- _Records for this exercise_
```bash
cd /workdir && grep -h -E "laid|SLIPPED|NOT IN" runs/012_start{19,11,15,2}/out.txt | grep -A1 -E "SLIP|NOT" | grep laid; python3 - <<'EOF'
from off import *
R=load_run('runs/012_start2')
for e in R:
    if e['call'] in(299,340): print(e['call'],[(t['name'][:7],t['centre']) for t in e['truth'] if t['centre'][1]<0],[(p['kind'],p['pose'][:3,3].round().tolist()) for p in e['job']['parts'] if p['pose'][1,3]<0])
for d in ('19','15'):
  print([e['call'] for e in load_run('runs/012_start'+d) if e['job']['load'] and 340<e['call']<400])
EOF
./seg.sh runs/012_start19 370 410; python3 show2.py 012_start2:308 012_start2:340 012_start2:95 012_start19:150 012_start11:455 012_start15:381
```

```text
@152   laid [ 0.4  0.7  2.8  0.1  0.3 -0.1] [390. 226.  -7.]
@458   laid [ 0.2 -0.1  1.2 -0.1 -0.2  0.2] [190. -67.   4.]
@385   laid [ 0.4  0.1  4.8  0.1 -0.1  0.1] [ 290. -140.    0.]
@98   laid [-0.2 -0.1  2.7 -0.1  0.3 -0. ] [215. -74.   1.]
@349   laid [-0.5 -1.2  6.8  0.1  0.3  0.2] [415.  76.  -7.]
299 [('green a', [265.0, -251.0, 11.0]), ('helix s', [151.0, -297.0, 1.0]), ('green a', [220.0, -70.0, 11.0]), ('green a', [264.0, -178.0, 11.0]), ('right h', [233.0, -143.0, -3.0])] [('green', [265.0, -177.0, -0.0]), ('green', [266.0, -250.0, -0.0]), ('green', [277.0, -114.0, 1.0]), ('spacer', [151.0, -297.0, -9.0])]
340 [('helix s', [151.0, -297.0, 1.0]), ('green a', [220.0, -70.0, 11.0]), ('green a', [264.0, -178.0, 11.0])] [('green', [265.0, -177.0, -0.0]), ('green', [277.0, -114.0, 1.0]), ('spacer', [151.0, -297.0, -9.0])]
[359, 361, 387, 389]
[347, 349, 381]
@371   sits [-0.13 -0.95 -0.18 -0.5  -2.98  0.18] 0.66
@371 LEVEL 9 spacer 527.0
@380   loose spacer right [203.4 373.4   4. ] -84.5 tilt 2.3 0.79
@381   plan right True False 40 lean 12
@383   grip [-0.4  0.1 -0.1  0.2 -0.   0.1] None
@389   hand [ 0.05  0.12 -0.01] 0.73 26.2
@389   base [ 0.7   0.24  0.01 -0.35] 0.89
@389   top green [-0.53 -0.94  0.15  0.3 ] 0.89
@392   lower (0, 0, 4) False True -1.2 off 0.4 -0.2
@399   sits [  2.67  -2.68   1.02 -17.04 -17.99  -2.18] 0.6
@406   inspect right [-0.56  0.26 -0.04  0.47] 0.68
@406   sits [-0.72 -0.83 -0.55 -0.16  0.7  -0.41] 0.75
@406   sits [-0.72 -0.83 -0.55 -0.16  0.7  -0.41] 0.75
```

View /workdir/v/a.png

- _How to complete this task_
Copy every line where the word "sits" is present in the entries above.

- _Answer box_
@371   sits [-0.13 -0.95 -0.18 -0.5  -2.98  0.18] 0.66
@399   sits [  2.67  -2.68   1.02 -17.04 -17.99  -2.18] 0.6
@406   sits [-0.72 -0.83 -0.55 -0.16  0.7  -0.41] 0.75
@406   sits [-0.72 -0.83 -0.55 -0.16  0.7  -0.41] 0.75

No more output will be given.